PREFACE
Ancient Greek philosophy was divided into three sciences: physics, ethics, and logic. This division is perfectly suitable to the nature of the thing; and the only improvement that can be made in it is to add the principle on which it is based, so that we may both satisfy ourselves of its completeness, and also be able to determine correctly the necessary subdivisions.
All rational knowledge is either material or formal: the former considers some
object, the latter is concerned only with the form of the understanding and
of the reason itself, and with the universal laws of thought in general without
distinction of its objects. Formal philosophy is called logic. Material philosophy,
however, has to do with determinate objects and the laws to which they are subject,
is again twofold; for these laws are either laws of nature or of freedom. The
science of the former is physics, that of the latter, ethics; they are also
called natural philosophy and moral philosophy respectively.
Logic cannot have any empirical part; that is, a part in which the universal
and necessary laws of thought should rest on grounds taken from experience;
otherwise it would not be logic, i.e., a canon for the understanding or the
reason, valid for all thought, and capable of demonstration. Natural and moral
philosophy, on the contrary, can each have their empirical part, since the former
has to determine the laws of nature as an object of experience; the latter the
laws of the human will, so far as it is affected by nature: the former, however,
being laws according to which everything does happen; the latter, laws according
to which everything ought to happen. Ethics, however, must also consider the
conditions under which what ought to happen frequently does not.
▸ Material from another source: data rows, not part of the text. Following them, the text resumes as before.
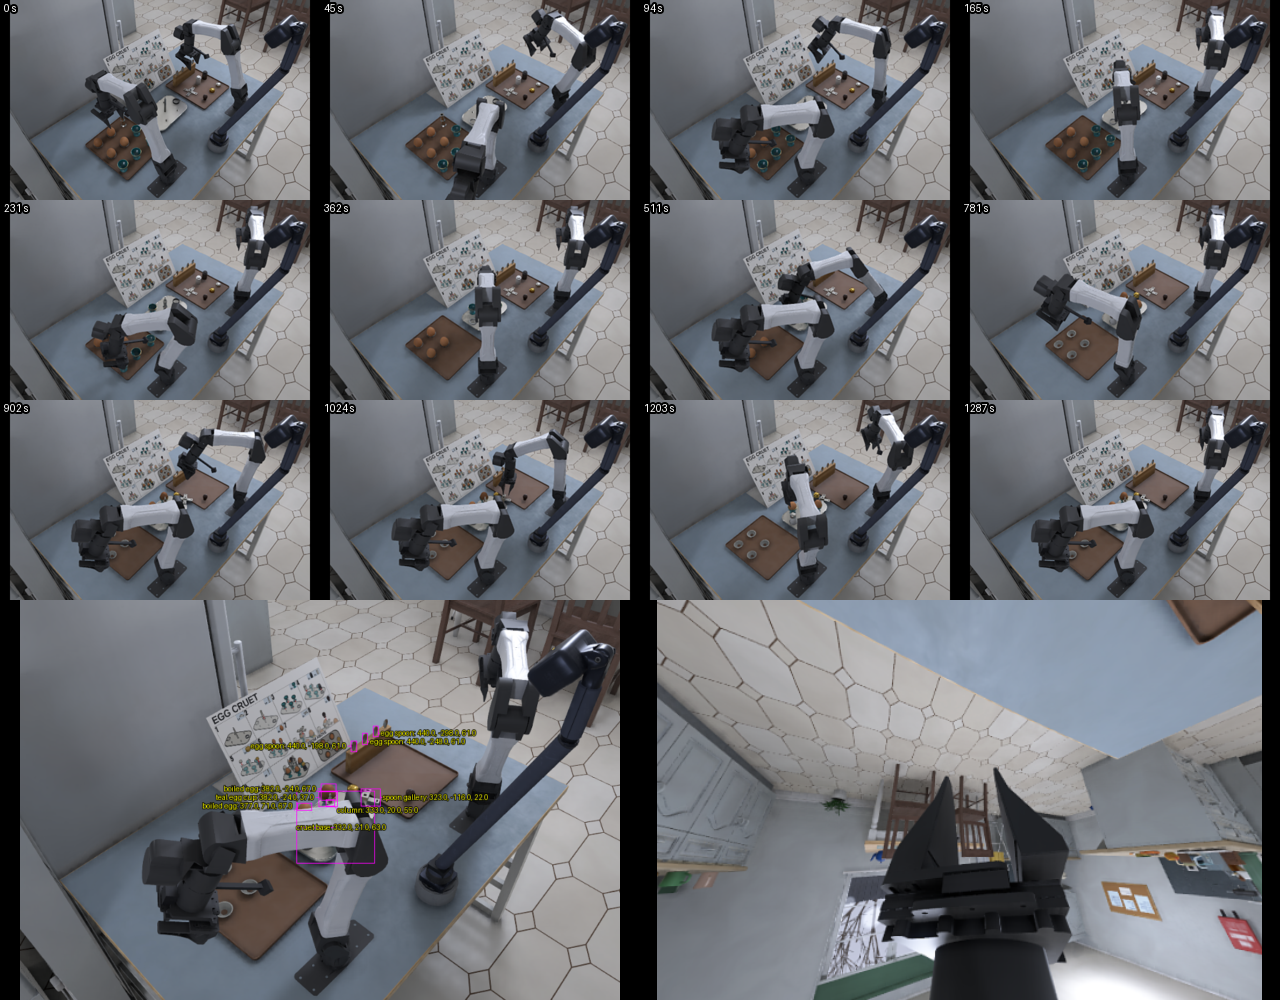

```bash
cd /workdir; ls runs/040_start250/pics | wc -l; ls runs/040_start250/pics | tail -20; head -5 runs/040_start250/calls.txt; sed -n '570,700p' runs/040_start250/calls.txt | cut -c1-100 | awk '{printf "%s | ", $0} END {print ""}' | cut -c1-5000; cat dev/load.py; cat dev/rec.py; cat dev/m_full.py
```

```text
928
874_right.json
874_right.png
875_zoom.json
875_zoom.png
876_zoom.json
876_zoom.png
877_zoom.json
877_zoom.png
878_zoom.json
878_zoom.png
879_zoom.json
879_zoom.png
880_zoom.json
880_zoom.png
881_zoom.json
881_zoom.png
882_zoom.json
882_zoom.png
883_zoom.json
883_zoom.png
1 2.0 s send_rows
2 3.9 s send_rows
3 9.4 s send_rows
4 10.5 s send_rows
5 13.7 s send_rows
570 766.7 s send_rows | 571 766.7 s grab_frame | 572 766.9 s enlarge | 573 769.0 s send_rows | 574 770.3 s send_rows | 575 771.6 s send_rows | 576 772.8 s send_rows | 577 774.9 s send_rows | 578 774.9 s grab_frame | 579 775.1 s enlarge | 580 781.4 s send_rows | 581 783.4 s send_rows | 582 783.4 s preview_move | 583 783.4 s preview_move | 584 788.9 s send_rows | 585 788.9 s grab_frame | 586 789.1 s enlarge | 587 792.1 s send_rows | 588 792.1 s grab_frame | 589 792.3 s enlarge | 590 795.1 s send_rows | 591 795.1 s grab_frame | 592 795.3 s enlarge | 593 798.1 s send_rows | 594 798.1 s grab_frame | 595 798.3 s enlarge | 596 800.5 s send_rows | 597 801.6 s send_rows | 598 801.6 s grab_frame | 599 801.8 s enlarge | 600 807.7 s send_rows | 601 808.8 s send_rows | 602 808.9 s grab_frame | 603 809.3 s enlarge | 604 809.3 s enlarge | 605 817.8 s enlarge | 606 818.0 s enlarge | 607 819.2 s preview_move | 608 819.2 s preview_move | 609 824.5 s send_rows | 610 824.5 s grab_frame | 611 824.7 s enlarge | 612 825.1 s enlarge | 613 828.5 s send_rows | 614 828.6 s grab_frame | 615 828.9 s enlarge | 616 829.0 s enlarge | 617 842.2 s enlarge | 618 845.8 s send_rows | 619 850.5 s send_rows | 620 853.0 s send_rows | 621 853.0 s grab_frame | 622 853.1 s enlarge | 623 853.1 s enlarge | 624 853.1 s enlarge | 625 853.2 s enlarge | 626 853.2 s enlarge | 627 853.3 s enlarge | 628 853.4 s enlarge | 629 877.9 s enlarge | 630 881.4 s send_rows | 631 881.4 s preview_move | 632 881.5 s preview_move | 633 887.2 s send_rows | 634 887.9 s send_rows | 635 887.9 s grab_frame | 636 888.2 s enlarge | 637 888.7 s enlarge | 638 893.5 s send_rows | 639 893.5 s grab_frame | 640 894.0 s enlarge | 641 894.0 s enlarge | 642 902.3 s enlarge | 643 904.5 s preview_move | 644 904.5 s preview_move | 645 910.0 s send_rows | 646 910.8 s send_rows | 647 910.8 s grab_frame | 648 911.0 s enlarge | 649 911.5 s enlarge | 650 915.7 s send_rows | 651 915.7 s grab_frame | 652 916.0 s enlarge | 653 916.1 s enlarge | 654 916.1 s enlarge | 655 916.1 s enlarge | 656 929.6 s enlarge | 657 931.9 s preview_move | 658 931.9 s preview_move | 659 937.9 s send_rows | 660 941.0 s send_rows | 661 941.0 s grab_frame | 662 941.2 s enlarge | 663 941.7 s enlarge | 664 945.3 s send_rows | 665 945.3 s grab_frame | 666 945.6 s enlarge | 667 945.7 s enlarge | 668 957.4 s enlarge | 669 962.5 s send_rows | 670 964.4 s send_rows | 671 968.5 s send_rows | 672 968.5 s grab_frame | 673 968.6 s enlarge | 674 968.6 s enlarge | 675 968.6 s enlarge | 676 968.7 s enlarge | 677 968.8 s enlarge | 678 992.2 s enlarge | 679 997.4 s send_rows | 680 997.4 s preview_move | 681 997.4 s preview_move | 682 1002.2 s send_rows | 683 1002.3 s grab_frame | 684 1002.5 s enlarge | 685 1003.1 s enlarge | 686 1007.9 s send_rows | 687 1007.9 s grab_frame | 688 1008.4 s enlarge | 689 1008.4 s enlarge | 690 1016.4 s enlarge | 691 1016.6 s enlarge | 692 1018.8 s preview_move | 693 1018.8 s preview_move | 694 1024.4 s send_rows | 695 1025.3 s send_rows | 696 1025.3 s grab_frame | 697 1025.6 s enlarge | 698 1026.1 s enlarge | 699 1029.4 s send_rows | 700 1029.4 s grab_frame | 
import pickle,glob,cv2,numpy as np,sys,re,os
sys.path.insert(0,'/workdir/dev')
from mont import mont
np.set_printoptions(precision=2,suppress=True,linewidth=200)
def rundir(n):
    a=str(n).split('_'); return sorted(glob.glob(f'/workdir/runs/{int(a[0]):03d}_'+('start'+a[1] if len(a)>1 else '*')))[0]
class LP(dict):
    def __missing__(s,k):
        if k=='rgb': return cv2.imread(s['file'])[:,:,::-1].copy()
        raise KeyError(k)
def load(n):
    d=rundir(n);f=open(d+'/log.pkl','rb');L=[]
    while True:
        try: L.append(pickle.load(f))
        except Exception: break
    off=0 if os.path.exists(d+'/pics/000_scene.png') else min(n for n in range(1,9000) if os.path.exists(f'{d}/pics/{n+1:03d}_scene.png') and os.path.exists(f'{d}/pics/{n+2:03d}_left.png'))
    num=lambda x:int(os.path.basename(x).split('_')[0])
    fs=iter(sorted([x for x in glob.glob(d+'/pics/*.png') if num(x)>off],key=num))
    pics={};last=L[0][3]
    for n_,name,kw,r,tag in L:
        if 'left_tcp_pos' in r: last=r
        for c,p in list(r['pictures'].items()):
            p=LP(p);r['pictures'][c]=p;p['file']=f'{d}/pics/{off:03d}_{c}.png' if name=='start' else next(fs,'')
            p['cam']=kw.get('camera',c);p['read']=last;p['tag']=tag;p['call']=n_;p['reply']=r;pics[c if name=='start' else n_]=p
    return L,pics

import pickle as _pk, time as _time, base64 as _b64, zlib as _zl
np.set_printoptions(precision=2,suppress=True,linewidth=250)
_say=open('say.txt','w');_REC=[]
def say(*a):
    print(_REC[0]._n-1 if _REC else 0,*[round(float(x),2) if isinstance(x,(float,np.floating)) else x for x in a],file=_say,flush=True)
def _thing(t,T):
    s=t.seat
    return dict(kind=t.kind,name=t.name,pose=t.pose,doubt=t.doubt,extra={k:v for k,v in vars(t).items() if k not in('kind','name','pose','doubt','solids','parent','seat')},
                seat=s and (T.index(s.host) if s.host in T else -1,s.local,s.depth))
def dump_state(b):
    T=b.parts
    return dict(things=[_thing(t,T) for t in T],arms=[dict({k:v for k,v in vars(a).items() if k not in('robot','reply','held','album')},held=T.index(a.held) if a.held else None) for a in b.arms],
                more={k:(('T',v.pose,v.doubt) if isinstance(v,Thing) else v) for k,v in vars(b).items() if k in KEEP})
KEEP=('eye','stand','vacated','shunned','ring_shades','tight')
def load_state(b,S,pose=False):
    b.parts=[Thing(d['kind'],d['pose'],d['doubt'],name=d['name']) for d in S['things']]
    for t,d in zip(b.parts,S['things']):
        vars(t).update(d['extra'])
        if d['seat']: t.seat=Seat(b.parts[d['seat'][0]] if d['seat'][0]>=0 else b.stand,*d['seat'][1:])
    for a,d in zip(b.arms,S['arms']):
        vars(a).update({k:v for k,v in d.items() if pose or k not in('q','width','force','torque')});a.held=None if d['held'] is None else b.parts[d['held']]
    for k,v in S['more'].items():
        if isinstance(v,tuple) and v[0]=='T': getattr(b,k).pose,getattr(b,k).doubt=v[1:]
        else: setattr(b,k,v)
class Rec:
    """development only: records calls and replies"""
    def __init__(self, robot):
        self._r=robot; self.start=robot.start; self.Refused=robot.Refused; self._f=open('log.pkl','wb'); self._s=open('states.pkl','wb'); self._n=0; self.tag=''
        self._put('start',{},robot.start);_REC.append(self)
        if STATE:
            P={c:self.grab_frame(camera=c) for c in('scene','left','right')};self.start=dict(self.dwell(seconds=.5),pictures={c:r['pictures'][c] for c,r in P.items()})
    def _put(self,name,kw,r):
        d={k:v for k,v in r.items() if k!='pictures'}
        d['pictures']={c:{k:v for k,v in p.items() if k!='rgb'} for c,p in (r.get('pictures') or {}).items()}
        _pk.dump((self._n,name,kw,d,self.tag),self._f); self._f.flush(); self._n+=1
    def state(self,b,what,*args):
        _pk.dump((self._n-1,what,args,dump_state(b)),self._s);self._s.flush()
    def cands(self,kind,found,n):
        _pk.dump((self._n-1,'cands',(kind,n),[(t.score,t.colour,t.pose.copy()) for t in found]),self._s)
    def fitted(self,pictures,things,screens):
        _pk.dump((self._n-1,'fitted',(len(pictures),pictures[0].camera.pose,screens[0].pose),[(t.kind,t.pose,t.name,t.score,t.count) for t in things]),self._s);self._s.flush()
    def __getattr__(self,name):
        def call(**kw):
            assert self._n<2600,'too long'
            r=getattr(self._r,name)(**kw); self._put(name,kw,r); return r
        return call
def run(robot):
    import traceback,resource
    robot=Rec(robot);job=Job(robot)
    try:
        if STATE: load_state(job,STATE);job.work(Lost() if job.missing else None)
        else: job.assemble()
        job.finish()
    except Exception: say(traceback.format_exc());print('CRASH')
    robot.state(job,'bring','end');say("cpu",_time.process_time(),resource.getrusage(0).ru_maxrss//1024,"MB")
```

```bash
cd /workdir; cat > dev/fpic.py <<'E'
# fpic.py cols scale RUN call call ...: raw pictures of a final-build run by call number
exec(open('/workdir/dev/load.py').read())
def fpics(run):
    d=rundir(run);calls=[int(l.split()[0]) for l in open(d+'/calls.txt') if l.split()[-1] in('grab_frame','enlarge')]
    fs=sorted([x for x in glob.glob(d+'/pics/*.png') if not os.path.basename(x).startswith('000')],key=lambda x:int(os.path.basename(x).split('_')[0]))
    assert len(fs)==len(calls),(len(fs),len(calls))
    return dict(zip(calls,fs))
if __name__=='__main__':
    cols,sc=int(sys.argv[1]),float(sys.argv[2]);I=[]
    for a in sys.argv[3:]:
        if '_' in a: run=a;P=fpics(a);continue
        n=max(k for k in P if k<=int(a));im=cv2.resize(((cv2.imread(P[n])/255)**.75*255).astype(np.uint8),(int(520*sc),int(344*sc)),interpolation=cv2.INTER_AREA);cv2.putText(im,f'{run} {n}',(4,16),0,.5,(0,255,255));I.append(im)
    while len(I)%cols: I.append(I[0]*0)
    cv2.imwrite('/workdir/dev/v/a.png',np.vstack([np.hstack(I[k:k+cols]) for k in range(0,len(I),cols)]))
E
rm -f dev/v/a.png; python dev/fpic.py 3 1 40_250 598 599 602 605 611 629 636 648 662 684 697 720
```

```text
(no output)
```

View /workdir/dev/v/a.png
We may call all philosophy empirical, so far as it is based on grounds of experience:
on the other band, that which delivers its doctrines from a priori principles
alone we may call pure philosophy. When the latter is merely formal it is logic;
if it is restricted to definite objects of the understanding it is metaphysic.
In this way there arises the idea of a twofold metaphysic- a metaphysic of nature
and a metaphysic of morals. Physics will thus have an empirical and also a rational
part. It is the same with Ethics; but here the empirical part might have the
special name of practical anthropology, the name morality being appropriated
to the rational part.
All trades, arts, and handiworks have gained by division of labour, namely,
when, instead of one man doing everything, each confines himself to a certain
kind of work distinct from others in the treatment it requires, so as to be
able to perform it with greater facility and in the greatest perfection. Where
the different kinds of work are not distinguished and divided, where everyone
is a jack-of-all-trades, there manufactures remain still in the greatest barbarism.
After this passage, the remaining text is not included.